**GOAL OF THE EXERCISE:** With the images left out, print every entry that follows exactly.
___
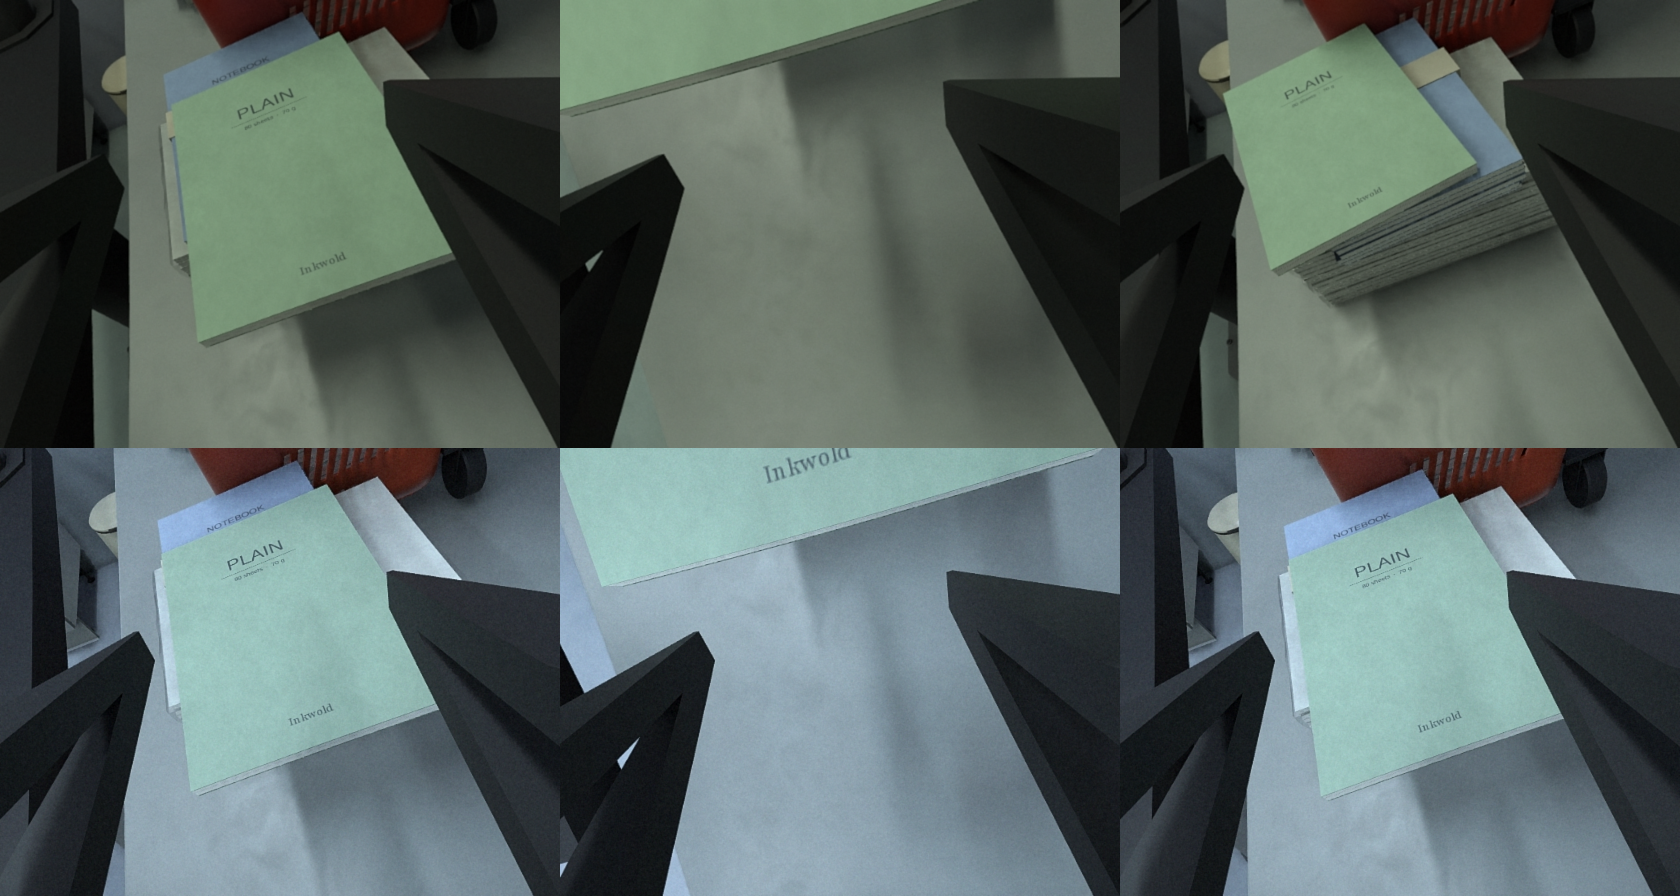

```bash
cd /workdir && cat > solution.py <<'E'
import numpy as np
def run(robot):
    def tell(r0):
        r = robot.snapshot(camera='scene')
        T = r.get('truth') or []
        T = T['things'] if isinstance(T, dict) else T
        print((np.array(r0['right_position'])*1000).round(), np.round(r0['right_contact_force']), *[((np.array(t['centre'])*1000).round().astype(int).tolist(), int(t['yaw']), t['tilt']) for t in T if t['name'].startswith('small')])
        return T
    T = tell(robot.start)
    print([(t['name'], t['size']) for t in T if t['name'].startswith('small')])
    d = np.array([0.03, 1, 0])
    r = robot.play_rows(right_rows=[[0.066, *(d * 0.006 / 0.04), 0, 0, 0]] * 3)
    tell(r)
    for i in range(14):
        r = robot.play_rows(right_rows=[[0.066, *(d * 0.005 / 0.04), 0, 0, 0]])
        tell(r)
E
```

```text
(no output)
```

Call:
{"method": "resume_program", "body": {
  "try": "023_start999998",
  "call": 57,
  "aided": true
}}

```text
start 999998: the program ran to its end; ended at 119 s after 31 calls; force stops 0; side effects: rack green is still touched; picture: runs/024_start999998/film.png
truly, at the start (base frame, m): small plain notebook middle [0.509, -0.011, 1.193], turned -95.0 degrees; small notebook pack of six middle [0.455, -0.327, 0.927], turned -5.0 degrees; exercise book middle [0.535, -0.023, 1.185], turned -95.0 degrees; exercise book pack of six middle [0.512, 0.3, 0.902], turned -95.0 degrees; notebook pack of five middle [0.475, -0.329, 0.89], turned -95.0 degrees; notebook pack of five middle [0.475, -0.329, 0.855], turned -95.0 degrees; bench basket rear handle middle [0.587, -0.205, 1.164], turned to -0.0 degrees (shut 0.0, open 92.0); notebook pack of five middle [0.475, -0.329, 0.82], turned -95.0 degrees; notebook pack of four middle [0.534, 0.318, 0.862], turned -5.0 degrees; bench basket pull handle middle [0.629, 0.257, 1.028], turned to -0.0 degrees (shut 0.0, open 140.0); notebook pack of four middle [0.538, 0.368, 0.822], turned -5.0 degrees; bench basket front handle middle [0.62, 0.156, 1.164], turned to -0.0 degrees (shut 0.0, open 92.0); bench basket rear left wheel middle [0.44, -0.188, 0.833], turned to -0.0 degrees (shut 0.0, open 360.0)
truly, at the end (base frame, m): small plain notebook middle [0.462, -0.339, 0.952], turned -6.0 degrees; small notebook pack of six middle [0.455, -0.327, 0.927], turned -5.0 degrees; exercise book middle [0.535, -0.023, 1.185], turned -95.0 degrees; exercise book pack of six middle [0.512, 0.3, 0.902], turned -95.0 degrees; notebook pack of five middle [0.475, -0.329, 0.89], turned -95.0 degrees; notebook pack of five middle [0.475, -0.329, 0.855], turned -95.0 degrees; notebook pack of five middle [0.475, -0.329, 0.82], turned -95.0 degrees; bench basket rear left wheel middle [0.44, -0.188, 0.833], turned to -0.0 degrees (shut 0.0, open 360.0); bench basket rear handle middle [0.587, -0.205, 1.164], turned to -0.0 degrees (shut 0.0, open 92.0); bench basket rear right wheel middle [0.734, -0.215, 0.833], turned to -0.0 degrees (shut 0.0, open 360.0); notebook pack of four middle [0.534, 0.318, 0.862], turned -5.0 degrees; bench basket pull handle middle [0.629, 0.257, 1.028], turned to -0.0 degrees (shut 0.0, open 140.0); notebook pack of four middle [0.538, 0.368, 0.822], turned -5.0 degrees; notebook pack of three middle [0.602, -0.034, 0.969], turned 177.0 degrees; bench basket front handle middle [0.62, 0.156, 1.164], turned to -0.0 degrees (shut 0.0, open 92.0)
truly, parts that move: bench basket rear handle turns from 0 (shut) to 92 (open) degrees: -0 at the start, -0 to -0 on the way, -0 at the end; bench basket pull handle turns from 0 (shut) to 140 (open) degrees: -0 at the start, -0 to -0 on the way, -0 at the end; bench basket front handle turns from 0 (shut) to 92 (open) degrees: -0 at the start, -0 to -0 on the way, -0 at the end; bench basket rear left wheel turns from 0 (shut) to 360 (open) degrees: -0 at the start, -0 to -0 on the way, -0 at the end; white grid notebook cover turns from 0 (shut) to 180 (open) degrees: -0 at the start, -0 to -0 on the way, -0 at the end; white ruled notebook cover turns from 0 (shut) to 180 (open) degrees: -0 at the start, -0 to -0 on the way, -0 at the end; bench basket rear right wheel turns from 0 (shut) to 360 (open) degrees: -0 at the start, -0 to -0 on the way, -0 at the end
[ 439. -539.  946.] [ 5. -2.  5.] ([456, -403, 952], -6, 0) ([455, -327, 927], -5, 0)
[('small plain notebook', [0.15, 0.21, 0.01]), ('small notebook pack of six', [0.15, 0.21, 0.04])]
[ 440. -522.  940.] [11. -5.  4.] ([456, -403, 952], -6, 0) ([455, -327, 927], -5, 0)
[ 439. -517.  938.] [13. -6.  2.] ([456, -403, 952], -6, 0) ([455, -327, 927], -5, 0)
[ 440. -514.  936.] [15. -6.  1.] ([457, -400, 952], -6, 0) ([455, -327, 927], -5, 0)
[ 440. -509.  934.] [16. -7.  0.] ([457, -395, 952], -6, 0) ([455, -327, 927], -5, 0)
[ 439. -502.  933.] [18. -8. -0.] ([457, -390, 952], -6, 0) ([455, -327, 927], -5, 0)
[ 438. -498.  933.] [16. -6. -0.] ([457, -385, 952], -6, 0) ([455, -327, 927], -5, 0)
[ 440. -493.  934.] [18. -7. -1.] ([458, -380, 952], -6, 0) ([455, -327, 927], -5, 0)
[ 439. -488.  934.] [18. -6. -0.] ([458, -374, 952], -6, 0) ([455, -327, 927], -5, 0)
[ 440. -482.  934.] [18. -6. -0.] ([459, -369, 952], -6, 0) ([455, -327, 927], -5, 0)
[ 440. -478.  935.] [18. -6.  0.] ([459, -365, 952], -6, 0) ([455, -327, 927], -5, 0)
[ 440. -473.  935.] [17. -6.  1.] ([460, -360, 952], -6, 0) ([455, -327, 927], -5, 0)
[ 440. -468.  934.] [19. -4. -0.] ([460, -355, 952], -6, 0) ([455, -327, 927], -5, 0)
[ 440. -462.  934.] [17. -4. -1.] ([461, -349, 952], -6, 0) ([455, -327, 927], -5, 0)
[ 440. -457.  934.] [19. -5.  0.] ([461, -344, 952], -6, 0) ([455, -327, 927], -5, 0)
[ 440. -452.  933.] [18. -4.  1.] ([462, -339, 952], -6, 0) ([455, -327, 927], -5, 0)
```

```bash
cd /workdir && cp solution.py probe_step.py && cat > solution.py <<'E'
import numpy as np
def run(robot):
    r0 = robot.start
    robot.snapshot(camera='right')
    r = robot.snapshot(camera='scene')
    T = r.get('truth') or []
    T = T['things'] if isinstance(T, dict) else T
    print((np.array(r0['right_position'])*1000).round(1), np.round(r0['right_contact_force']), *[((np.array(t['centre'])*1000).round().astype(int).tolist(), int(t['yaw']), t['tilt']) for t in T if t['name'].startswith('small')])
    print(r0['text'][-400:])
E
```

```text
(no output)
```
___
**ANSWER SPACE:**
```bash
cd /workdir && cat > solution.py <<'E'
import numpy as np
def run(robot):
    def tell(r0):
        r = robot.snapshot(camera='scene')
        T = r.get('truth') or []
        T = T['things'] if isinstance(T, dict) else T
        print((np.array(r0['right_position'])*1000).round(), np.round(r0['right_contact_force']), *[((np.array(t['centre'])*1000).round().astype(int).tolist(), int(t['yaw']), t['tilt']) for t in T if t['name'].startswith('small')])
        return T
    T = tell(robot.start)
    print([(t['name'], t['size']) for t in T if t['name'].startswith('small')])
    d = np.array([0.03, 1, 0])
    r = robot.play_rows(right_rows=[[0.066, *(d * 0.006 / 0.04), 0, 0, 0]] * 3)
    tell(r)
    for i in range(14):
        r = robot.play_rows(right_rows=[[0.066, *(d * 0.005 / 0.04), 0, 0, 0]])
        tell(r)
E
```

```text
(no output)
```

Call:
{"method": "resume_program", "body": {
  "try": "023_start999998",
  "call": 57,
  "aided": true
}}

```text
start 999998: the program ran to its end; ended at 119 s after 31 calls; force stops 0; side effects: rack green is still touched; picture: runs/024_start999998/film.png
truly, at the start (base frame, m): small plain notebook middle [0.509, -0.011, 1.193], turned -95.0 degrees; small notebook pack of six middle [0.455, -0.327, 0.927], turned -5.0 degrees; exercise book middle [0.535, -0.023, 1.185], turned -95.0 degrees; exercise book pack of six middle [0.512, 0.3, 0.902], turned -95.0 degrees; notebook pack of five middle [0.475, -0.329, 0.89], turned -95.0 degrees; notebook pack of five middle [0.475, -0.329, 0.855], turned -95.0 degrees; bench basket rear handle middle [0.587, -0.205, 1.164], turned to -0.0 degrees (shut 0.0, open 92.0); notebook pack of five middle [0.475, -0.329, 0.82], turned -95.0 degrees; notebook pack of four middle [0.534, 0.318, 0.862], turned -5.0 degrees; bench basket pull handle middle [0.629, 0.257, 1.028], turned to -0.0 degrees (shut 0.0, open 140.0); notebook pack of four middle [0.538, 0.368, 0.822], turned -5.0 degrees; bench basket front handle middle [0.62, 0.156, 1.164], turned to -0.0 degrees (shut 0.0, open 92.0); bench basket rear left wheel middle [0.44, -0.188, 0.833], turned to -0.0 degrees (shut 0.0, open 360.0)
truly, at the end (base frame, m): small plain notebook middle [0.462, -0.339, 0.952], turned -6.0 degrees; small notebook pack of six middle [0.455, -0.327, 0.927], turned -5.0 degrees; exercise book middle [0.535, -0.023, 1.185], turned -95.0 degrees; exercise book pack of six middle [0.512, 0.3, 0.902], turned -95.0 degrees; notebook pack of five middle [0.475, -0.329, 0.89], turned -95.0 degrees; notebook pack of five middle [0.475, -0.329, 0.855], turned -95.0 degrees; notebook pack of five middle [0.475, -0.329, 0.82], turned -95.0 degrees; bench basket rear left wheel middle [0.44, -0.188, 0.833], turned to -0.0 degrees (shut 0.0, open 360.0); bench basket rear handle middle [0.587, -0.205, 1.164], turned to -0.0 degrees (shut 0.0, open 92.0); bench basket rear right wheel middle [0.734, -0.215, 0.833], turned to -0.0 degrees (shut 0.0, open 360.0); notebook pack of four middle [0.534, 0.318, 0.862], turned -5.0 degrees; bench basket pull handle middle [0.629, 0.257, 1.028], turned to -0.0 degrees (shut 0.0, open 140.0); notebook pack of four middle [0.538, 0.368, 0.822], turned -5.0 degrees; notebook pack of three middle [0.602, -0.034, 0.969], turned 177.0 degrees; bench basket front handle middle [0.62, 0.156, 1.164], turned to -0.0 degrees (shut 0.0, open 92.0)
truly, parts that move: bench basket rear handle turns from 0 (shut) to 92 (open) degrees: -0 at the start, -0 to -0 on the way, -0 at the end; bench basket pull handle turns from 0 (shut) to 140 (open) degrees: -0 at the start, -0 to -0 on the way, -0 at the end; bench basket front handle turns from 0 (shut) to 92 (open) degrees: -0 at the start, -0 to -0 on the way, -0 at the end; bench basket rear left wheel turns from 0 (shut) to 360 (open) degrees: -0 at the start, -0 to -0 on the way, -0 at the end; white grid notebook cover turns from 0 (shut) to 180 (open) degrees: -0 at the start, -0 to -0 on the way, -0 at the end; white ruled notebook cover turns from 0 (shut) to 180 (open) degrees: -0 at the start, -0 to -0 on the way, -0 at the end; bench basket rear right wheel turns from 0 (shut) to 360 (open) degrees: -0 at the start, -0 to -0 on the way, -0 at the end
[ 439. -539.  946.] [ 5. -2.  5.] ([456, -403, 952], -6, 0) ([455, -327, 927], -5, 0)
[('small plain notebook', [0.15, 0.21, 0.01]), ('small notebook pack of six', [0.15, 0.21, 0.04])]
[ 440. -522.  940.] [11. -5.  4.] ([456, -403, 952], -6, 0) ([455, -327, 927], -5, 0)
[ 439. -517.  938.] [13. -6.  2.] ([456, -403, 952], -6, 0) ([455, -327, 927], -5, 0)
[ 440. -514.  936.] [15. -6.  1.] ([457, -400, 952], -6, 0) ([455, -327, 927], -5, 0)
[ 440. -509.  934.] [16. -7.  0.] ([457, -395, 952], -6, 0) ([455, -327, 927], -5, 0)
[ 439. -502.  933.] [18. -8. -0.] ([457, -390, 952], -6, 0) ([455, -327, 927], -5, 0)
[ 438. -498.  933.] [16. -6. -0.] ([457, -385, 952], -6, 0) ([455, -327, 927], -5, 0)
[ 440. -493.  934.] [18. -7. -1.] ([458, -380, 952], -6, 0) ([455, -327, 927], -5, 0)
[ 439. -488.  934.] [18. -6. -0.] ([458, -374, 952], -6, 0) ([455, -327, 927], -5, 0)
[ 440. -482.  934.] [18. -6. -0.] ([459, -369, 952], -6, 0) ([455, -327, 927], -5, 0)
[ 440. -478.  935.] [18. -6.  0.] ([459, -365, 952], -6, 0) ([455, -327, 927], -5, 0)
[ 440. -473.  935.] [17. -6.  1.] ([460, -360, 952], -6, 0) ([455, -327, 927], -5, 0)
[ 440. -468.  934.] [19. -4. -0.] ([460, -355, 952], -6, 0) ([455, -327, 927], -5, 0)
[ 440. -462.  934.] [17. -4. -1.] ([461, -349, 952], -6, 0) ([455, -327, 927], -5, 0)
[ 440. -457.  934.] [19. -5.  0.] ([461, -344, 952], -6, 0) ([455, -327, 927], -5, 0)
[ 440. -452.  933.] [18. -4.  1.] ([462, -339, 952], -6, 0) ([455, -327, 927], -5, 0)
```

```bash
cd /workdir && cp solution.py probe_step.py && cat > solution.py <<'E'
import numpy as np
def run(robot):
    r0 = robot.start
    robot.snapshot(camera='right')
    r = robot.snapshot(camera='scene')
    T = r.get('truth') or []
    T = T['things'] if isinstance(T, dict) else T
    print((np.array(r0['right_position'])*1000).round(1), np.round(r0['right_contact_force']), *[((np.array(t['centre'])*1000).round().astype(int).tolist(), int(t['yaw']), t['tilt']) for t in T if t['name'].startswith('small')])
    print(r0['text'][-400:])
E
```

```text
(no output)
```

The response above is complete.